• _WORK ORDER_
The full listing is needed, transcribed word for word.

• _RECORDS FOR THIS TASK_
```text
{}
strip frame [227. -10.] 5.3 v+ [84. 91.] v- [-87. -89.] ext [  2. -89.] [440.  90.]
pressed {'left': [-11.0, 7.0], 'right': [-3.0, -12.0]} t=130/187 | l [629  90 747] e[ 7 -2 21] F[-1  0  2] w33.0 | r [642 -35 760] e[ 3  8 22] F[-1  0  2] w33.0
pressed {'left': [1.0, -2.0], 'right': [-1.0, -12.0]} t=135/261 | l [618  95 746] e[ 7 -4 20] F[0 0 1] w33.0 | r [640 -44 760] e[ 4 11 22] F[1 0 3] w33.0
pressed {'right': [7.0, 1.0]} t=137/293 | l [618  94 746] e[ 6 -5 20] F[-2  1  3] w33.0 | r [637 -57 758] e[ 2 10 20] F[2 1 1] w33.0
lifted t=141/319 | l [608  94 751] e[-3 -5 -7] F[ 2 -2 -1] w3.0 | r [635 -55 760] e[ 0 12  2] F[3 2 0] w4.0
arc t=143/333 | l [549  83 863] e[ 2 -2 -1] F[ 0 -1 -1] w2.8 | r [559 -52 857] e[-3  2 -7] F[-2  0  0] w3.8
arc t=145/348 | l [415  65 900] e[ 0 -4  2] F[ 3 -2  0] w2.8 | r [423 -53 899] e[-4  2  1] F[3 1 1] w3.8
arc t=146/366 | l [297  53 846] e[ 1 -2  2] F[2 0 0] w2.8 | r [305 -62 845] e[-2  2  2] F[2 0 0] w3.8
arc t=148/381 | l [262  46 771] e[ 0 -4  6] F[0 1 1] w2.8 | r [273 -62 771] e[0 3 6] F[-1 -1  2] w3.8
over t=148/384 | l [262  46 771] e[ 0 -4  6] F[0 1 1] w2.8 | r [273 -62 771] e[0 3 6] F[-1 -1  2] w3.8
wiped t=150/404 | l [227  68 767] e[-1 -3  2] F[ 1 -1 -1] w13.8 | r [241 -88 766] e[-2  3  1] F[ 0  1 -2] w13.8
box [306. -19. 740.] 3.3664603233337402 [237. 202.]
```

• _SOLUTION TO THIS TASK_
```text
{}
strip frame [227. -10.] 5.3 v+ [84. 91.] v- [-87. -89.] ext [  2. -89.] [440.  90.]
pressed {'left': [-11.0, 7.0], 'right': [-3.0, -12.0]} t=130/187 | l [629  90 747] e[ 7 -2 21] F[-1  0  2] w33.0 | r [642 -35 760] e[ 3  8 22] F[-1  0  2] w33.0
pressed {'left': [1.0, -2.0], 'right': [-1.0, -12.0]} t=135/261 | l [618  95 746] e[ 7 -4 20] F[0 0 1] w33.0 | r [640 -44 760] e[ 4 11 22] F[1 0 3] w33.0
pressed {'right': [7.0, 1.0]} t=137/293 | l [618  94 746] e[ 6 -5 20] F[-2  1  3] w33.0 | r [637 -57 758] e[ 2 10 20] F[2 1 1] w33.0
lifted t=141/319 | l [608  94 751] e[-3 -5 -7] F[ 2 -2 -1] w3.0 | r [635 -55 760] e[ 0 12  2] F[3 2 0] w4.0
arc t=143/333 | l [549  83 863] e[ 2 -2 -1] F[ 0 -1 -1] w2.8 | r [559 -52 857] e[-3  2 -7] F[-2  0  0] w3.8
arc t=145/348 | l [415  65 900] e[ 0 -4  2] F[ 3 -2  0] w2.8 | r [423 -53 899] e[-4  2  1] F[3 1 1] w3.8
arc t=146/366 | l [297  53 846] e[ 1 -2  2] F[2 0 0] w2.8 | r [305 -62 845] e[-2  2  2] F[2 0 0] w3.8
arc t=148/381 | l [262  46 771] e[ 0 -4  6] F[0 1 1] w2.8 | r [273 -62 771] e[0 3 6] F[-1 -1  2] w3.8
over t=148/384 | l [262  46 771] e[ 0 -4  6] F[0 1 1] w2.8 | r [273 -62 771] e[0 3 6] F[-1 -1  2] w3.8
wiped t=150/404 | l [227  68 767] e[-1 -3  2] F[ 1 -1 -1] w13.8 | r [241 -88 766] e[-2  3  1] F[ 0  1 -2] w13.8
box [306. -19. 740.] 3.3664603233337402 [237. 202.]
```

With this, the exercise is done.